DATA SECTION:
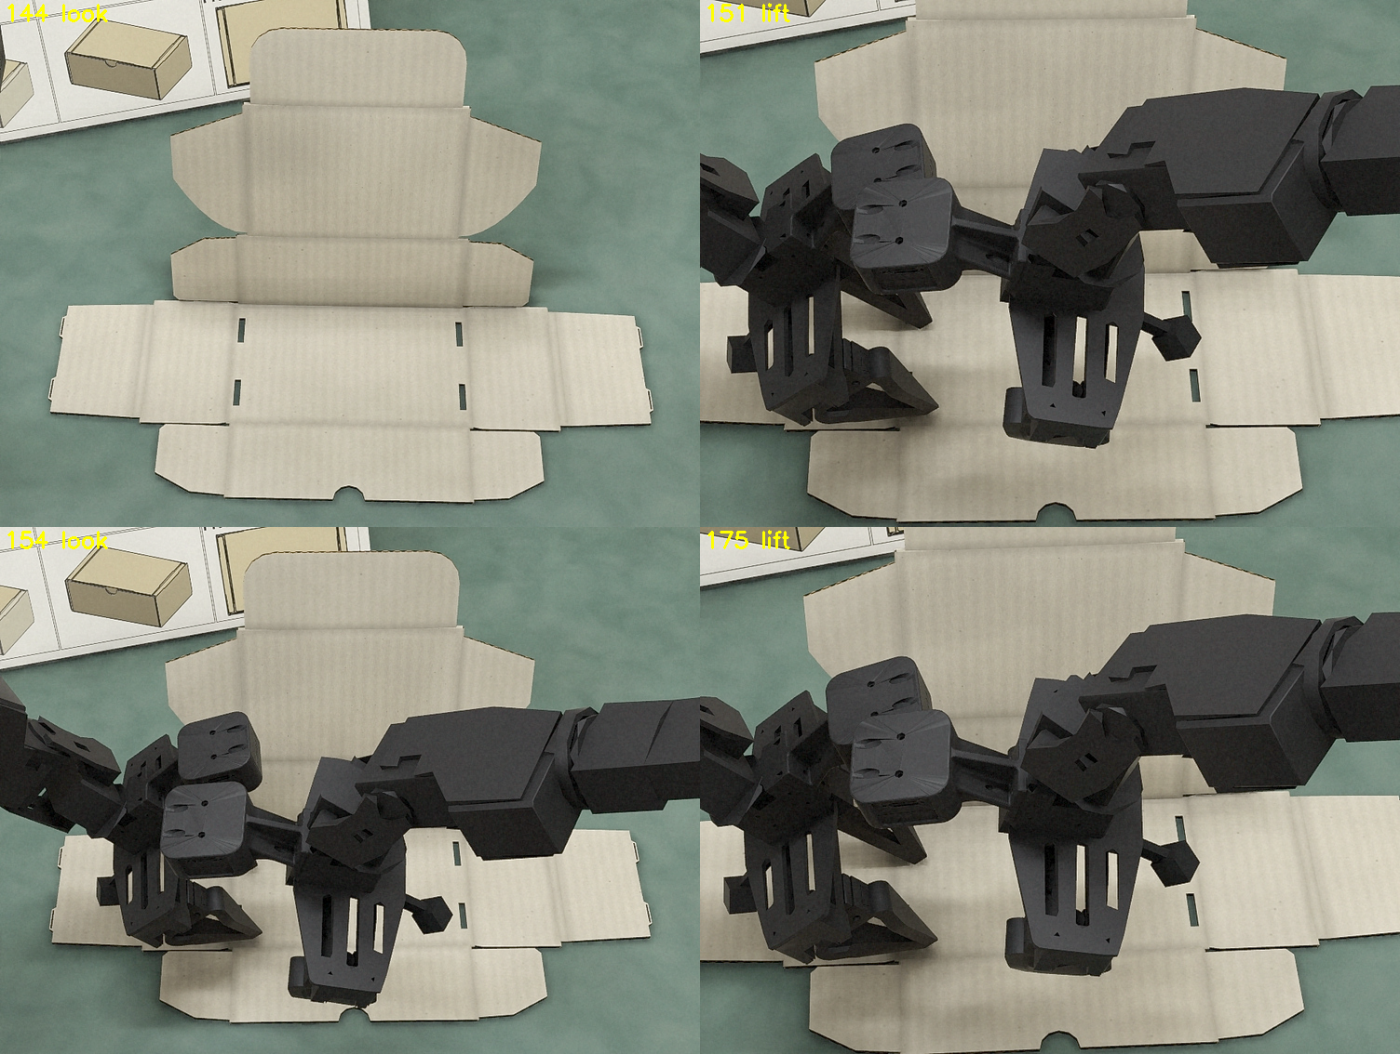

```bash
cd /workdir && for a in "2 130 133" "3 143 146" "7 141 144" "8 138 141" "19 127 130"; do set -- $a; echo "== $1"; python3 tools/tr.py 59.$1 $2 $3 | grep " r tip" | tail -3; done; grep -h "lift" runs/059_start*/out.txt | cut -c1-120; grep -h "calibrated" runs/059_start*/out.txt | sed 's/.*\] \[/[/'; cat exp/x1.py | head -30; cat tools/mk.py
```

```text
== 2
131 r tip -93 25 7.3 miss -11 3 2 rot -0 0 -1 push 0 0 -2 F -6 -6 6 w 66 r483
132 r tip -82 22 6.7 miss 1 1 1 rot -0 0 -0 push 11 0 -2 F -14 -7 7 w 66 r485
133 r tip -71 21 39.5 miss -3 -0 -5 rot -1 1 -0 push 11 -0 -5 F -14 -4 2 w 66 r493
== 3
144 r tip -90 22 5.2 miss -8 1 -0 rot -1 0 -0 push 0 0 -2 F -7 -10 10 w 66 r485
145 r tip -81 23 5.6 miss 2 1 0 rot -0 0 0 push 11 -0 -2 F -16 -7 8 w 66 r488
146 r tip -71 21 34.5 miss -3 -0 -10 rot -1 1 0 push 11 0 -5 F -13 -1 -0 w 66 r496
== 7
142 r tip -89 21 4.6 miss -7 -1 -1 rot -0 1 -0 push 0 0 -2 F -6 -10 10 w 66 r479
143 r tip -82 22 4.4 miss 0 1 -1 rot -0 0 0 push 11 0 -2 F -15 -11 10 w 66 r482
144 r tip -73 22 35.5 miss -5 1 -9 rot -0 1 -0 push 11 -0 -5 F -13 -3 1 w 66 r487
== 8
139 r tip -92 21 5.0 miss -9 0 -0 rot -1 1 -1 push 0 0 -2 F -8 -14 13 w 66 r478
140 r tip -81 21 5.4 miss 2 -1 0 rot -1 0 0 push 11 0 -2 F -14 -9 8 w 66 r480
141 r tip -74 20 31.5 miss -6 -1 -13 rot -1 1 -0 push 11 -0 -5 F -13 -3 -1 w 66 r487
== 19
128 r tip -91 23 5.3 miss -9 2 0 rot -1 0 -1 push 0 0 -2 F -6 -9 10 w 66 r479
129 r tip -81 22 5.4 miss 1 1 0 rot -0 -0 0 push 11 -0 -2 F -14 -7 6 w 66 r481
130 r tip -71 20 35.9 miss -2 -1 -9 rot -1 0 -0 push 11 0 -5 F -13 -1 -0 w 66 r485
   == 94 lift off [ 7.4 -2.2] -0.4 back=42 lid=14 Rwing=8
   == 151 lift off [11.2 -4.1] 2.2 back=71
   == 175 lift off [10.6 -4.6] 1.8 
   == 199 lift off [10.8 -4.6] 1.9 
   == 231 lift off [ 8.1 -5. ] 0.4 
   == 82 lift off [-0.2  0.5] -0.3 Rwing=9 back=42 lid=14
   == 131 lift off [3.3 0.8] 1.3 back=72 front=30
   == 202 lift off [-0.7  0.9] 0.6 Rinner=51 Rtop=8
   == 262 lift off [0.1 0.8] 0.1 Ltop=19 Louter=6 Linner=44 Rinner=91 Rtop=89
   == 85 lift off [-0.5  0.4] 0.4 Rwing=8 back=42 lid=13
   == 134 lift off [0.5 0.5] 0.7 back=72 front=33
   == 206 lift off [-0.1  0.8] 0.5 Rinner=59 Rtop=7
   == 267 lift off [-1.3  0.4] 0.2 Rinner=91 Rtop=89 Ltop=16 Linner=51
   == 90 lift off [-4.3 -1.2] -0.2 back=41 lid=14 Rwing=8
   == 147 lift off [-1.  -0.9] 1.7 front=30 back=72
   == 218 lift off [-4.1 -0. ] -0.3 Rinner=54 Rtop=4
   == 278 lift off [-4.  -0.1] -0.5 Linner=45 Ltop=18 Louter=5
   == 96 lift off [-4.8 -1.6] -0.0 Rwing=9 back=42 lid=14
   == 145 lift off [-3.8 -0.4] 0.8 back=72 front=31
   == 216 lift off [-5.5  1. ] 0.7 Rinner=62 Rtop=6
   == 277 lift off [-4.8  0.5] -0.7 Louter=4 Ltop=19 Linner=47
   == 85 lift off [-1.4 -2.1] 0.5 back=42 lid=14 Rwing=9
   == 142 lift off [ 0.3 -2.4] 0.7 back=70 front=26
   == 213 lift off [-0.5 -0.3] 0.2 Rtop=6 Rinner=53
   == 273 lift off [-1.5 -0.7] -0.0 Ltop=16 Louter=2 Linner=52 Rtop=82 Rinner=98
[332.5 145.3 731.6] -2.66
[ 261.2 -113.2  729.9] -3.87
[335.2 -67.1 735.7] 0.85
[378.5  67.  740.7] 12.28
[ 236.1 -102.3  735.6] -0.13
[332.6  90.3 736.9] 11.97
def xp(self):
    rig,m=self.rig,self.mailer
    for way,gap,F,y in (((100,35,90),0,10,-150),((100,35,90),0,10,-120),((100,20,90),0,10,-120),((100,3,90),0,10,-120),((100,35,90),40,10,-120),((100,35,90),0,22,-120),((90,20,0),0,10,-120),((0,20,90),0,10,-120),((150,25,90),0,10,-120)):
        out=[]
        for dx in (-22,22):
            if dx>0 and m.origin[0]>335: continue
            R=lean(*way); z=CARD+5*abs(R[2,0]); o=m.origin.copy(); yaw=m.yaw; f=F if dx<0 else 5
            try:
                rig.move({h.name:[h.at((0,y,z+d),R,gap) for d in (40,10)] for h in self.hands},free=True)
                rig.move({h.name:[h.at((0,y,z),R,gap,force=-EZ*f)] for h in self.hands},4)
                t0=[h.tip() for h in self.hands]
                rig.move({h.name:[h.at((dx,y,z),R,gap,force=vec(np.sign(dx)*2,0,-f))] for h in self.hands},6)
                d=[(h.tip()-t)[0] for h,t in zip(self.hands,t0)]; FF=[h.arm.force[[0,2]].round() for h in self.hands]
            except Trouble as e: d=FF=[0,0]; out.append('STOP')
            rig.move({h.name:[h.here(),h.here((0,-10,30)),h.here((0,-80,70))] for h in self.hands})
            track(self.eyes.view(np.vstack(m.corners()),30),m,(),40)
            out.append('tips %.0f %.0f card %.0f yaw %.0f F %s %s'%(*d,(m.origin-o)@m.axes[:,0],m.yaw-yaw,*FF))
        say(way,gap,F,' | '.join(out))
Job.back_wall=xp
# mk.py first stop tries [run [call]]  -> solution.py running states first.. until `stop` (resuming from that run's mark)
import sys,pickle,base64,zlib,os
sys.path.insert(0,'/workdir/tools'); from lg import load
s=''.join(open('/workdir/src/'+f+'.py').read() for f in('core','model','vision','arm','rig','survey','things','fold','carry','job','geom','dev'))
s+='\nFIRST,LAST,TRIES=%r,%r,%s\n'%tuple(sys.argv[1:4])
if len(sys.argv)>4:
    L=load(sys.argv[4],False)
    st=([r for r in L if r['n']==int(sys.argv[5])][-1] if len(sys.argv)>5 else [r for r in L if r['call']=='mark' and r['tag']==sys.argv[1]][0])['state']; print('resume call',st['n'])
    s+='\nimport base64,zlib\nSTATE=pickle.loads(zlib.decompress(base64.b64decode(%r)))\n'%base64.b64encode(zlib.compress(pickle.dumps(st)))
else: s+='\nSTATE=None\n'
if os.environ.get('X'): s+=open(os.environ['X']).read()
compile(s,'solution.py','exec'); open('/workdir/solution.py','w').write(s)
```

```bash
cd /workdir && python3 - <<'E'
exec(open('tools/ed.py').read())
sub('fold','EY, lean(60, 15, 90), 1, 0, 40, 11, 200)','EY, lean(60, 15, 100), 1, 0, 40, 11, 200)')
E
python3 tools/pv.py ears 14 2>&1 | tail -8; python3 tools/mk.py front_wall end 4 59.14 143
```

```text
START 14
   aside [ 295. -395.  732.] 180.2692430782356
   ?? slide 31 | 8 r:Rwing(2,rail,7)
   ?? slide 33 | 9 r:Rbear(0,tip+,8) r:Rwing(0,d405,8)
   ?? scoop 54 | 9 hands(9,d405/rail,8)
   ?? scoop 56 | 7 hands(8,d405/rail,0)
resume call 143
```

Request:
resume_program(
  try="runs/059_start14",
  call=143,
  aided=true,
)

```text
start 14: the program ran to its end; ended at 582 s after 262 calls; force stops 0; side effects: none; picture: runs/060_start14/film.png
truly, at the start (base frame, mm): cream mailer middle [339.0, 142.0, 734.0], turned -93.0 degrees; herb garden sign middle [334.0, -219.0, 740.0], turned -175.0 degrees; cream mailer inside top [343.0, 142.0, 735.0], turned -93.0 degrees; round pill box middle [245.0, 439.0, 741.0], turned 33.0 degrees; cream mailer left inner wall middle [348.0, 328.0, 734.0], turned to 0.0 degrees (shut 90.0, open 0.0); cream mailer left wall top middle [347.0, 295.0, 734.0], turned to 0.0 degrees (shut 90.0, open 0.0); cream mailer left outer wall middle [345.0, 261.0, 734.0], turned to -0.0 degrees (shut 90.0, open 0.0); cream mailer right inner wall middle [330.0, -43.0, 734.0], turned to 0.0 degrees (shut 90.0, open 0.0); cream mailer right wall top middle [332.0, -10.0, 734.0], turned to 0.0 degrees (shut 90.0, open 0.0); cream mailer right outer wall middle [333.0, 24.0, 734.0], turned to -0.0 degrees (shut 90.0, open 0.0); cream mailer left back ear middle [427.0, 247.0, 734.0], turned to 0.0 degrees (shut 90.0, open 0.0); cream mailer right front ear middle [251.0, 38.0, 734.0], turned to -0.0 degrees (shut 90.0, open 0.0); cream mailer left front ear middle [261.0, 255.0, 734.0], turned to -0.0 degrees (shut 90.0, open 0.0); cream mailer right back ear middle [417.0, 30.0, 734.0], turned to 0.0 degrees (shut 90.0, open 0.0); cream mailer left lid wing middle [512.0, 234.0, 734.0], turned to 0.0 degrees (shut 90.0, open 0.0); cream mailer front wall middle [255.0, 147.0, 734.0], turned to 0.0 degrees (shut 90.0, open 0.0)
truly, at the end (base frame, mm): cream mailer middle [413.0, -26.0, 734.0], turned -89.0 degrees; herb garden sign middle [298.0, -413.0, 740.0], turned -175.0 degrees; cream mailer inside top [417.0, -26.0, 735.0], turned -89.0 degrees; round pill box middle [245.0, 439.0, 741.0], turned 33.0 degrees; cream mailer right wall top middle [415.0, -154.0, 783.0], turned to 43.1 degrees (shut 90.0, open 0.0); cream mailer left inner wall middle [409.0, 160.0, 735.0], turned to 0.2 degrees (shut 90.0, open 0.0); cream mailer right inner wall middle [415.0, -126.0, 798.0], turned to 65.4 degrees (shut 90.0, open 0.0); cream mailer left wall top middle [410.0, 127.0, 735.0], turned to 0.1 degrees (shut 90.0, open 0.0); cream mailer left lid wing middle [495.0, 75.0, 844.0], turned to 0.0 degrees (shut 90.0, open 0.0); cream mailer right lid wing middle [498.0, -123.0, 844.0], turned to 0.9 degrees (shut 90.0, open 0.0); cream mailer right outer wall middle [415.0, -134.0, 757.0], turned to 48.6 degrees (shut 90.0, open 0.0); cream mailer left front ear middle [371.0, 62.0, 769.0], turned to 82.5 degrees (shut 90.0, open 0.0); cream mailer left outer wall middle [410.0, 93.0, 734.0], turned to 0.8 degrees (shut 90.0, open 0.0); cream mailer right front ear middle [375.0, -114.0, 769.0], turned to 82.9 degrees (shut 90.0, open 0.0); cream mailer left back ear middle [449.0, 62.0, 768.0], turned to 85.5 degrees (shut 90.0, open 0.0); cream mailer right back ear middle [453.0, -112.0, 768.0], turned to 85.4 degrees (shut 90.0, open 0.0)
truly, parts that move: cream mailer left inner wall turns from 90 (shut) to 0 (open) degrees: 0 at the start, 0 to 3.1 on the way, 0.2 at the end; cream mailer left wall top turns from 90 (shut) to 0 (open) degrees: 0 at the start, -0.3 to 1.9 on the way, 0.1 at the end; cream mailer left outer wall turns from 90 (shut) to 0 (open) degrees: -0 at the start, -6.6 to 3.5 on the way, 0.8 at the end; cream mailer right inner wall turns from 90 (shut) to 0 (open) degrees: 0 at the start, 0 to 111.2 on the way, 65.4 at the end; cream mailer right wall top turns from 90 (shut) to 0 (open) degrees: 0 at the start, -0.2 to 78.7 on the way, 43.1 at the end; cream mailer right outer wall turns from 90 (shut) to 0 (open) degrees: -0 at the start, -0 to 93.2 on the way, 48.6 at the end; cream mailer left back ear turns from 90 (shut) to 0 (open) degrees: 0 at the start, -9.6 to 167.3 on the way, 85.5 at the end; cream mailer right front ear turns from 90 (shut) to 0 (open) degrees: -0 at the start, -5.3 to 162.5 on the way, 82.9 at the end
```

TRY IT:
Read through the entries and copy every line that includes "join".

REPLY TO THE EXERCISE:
        say(way,gap,F,' | '.join(out))
s=''.join(open('/workdir/src/'+f+'.py').read() for f in('core','model','vision','arm','rig','survey','things','fold','carry','job','geom','dev'))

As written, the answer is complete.